In equilibrio precario fra andare e restare , senza nessuna nuova tappa già definita e con la macchina fotografica satura di colori, persone ed oggetti usurati si spostò nel bagno dove malamente inquadrato dallo specchio si radeva deciso scolpendo il viso sudato ed ammorbidito dal caldo soffocante.
Sotto la luce giallastra e liquida del lampadario dondolante per il vento ripensò alla piccola Giulia ed a tutte le lettere che aveva pensato, camminando, e che non le aveva più scritto convinto l’avrebbe annoiata. Sentì dentro la devastante sensazione di non averle trasferito ne tanto meno insegnato niente e si rassegnò a darsi ancora un pessimo voto.
Ebbe chiarissime quelle labbra così perfette da infastidire: Loretta.
Le vide lì davanti così perfette da sembrare disegnate e le ricordò serrate, ma naturalmente, soffici e profumate. Quell’aria così profumata e respirata fine, come non fosse mai stata consumata ma arricchita, come se i suoi polmoni potessero carburare l’aria e rimetterla in circo migliorata, come potesse fungere da benzina per tirare avanti e far girare quel motore che sentiva nello stomaco quando mangiando le sedeva davanti e non riusciva a trovare il filo d’un discorso che gli sembrasse naturale.
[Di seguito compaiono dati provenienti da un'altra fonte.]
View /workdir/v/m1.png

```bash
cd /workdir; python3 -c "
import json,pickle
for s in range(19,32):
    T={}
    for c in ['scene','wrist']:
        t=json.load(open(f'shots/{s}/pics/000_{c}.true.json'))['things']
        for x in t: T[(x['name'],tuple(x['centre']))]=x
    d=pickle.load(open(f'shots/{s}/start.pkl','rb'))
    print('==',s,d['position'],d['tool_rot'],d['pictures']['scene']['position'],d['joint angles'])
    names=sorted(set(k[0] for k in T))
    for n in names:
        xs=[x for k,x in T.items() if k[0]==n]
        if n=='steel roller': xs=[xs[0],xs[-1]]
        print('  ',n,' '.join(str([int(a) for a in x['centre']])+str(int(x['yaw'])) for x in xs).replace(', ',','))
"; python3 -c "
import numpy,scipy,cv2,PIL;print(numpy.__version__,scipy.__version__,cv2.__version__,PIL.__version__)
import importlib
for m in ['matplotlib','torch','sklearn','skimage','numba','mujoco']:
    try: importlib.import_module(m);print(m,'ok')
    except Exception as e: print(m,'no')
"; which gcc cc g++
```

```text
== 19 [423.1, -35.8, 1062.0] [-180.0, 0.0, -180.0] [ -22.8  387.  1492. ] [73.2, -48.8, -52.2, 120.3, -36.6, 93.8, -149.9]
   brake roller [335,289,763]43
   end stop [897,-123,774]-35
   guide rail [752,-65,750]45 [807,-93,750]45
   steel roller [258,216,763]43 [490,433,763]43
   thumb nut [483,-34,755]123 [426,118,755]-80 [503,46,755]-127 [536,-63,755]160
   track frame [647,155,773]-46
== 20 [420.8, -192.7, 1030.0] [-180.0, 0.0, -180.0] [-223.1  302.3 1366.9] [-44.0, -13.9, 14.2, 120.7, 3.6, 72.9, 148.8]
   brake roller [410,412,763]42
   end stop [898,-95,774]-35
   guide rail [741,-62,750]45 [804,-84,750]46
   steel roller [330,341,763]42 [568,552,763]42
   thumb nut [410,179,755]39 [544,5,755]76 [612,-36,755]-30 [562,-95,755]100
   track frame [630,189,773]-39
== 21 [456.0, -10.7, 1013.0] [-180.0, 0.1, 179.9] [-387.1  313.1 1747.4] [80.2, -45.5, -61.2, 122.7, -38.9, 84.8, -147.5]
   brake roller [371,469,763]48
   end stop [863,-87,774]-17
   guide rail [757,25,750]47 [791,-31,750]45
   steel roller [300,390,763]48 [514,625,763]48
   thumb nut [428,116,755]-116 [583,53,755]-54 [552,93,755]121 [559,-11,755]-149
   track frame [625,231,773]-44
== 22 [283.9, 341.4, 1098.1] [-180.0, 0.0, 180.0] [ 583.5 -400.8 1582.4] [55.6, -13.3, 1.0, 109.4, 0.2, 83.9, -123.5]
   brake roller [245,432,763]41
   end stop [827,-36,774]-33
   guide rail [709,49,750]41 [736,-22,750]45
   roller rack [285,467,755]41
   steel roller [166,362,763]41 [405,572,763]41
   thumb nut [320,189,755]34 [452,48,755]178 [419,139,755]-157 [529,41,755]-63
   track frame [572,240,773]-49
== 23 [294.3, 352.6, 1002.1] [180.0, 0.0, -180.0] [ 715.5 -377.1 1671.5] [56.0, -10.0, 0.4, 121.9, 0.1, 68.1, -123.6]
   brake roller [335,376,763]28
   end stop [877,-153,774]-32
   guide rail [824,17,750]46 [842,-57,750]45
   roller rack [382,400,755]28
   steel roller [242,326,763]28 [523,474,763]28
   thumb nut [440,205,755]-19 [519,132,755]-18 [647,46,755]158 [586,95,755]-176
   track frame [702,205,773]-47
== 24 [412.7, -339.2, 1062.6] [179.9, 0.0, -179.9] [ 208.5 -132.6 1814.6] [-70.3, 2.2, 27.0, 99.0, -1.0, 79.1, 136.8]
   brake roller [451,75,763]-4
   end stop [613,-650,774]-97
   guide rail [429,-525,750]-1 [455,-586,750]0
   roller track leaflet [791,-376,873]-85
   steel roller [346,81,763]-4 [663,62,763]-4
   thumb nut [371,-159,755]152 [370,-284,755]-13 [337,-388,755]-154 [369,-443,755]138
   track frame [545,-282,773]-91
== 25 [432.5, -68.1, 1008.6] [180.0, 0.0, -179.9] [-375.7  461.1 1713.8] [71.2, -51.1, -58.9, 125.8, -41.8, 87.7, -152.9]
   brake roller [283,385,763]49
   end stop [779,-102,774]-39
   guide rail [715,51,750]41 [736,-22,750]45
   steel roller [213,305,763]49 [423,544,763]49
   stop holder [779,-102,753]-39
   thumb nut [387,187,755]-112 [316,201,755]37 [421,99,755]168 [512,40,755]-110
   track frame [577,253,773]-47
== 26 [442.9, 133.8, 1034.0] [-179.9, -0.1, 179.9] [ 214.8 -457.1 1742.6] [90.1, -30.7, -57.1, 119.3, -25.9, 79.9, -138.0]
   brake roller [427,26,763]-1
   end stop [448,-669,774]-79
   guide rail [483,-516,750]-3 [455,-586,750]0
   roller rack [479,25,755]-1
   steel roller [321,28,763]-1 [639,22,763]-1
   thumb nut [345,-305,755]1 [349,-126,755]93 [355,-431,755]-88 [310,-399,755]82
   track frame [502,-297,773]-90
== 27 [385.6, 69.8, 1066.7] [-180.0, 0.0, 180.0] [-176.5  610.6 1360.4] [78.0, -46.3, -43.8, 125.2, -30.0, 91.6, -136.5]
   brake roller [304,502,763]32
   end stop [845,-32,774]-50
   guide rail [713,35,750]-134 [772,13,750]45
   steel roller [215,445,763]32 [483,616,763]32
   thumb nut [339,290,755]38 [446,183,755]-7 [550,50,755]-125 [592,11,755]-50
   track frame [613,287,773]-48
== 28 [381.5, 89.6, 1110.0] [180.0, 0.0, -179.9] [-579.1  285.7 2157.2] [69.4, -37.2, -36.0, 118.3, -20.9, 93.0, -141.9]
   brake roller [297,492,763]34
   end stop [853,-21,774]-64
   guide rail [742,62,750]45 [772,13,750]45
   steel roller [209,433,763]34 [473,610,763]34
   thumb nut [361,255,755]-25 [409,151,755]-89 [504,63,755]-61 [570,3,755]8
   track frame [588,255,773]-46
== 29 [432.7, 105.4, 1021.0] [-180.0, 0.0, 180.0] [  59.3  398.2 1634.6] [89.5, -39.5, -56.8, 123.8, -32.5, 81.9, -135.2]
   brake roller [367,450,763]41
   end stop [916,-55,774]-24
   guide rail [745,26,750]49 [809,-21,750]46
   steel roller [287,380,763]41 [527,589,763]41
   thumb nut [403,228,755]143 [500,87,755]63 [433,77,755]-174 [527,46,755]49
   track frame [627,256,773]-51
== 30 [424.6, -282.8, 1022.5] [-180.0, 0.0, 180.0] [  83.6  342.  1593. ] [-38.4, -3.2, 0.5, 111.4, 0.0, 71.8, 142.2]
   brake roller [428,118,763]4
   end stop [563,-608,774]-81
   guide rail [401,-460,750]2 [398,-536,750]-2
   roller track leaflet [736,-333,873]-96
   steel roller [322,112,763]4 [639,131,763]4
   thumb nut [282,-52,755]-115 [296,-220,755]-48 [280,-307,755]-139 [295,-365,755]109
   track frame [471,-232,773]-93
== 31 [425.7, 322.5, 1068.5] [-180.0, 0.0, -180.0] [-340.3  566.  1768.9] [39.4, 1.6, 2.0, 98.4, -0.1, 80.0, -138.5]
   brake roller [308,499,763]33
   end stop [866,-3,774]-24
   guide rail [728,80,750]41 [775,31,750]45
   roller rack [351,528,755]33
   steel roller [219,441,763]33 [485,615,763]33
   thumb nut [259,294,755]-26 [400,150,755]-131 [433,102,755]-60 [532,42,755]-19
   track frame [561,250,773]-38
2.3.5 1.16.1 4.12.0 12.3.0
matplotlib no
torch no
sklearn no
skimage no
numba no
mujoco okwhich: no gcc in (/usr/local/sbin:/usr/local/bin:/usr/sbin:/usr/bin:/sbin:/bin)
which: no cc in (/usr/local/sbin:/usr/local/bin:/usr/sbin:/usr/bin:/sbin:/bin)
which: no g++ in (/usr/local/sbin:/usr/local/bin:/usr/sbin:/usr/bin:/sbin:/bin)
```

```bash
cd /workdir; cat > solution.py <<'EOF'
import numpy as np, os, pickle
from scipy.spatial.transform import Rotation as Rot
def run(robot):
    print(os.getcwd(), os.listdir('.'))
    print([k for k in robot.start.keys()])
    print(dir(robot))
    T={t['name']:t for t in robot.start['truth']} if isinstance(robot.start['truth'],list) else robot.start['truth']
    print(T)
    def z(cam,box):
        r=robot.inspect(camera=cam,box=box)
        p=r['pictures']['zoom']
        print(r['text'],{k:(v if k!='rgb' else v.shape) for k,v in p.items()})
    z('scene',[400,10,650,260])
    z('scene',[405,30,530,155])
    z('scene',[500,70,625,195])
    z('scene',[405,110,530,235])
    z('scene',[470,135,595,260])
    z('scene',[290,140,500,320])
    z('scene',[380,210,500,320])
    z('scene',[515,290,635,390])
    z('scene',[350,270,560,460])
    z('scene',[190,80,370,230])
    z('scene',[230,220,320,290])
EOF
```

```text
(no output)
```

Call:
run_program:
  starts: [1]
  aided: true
Quelle lebbra scolpirono nuvole pesanti che sembrarono di piombo, quando gli disse che sarebbe andata via, quando lui avrebbe voluto il bottone stop, un nuovo ciak per girare ancora la scena, chiederle di far finta che non sarebbe stato così, come per soddisfare un pubblico, lui stesso, che da fuori guardava la scena.
Una scena che nessuno ripeté ne rigirò. Una scena reale e perfetta nella sua disarmante semplicità, così come quelle labbra, chiuse alla perfezione una sull’altra: un’immagine perfetta, un’altra foto che non seppe scattare per mancata prontezza, un’altra definizione che non seppe trovare.
Partire è un po morire.
Per lui lo fu del tutto. Il piccolo aereo è svenuto lì fra qualche desolata palma che da accesso al mare, dove la foresta infame, fitta, bastarda e primordiale lascia respirare chi arriva dall’entroterra della penisola.
Sono andato a prenderlo ed ho sorriso.
Aveva il grosso zaino, organizzato e strapieno, fra le gambe: seduto nel suo sedile aveva un’aria un pop scema e presuntuosa, rilassata, come avesse realizzato qualcosa. Forse non ha avuto il tempo di capire, pensare, ma la scena sembrava una pausa, una foto di un momento.
L’aereo piccolo ed inconsapevole forse è planato e poi atterrato di sasso.
È così che ho immaginato l’ultima sua notte.
Ho visto qualcuna delle sue foto, cercato di ricostruire un filo logico fra le pagine inumidite del piccolo blocco che aveva nella tasca dei pantaloni.
Pensieri strappati, piccole battute, orari di treni e bus citazioni di non so chi.
Così, sono stato costretto ad uscire e prendere un aereo.
Figlio di puttana, in un modo o nell’altro mi ha convinto.
Al suo viaggio manca un senso.
“più che a partire prova a tornare, perché il ritorno da senso al viaggio” aveva detto citando qualcuno che non ricordo.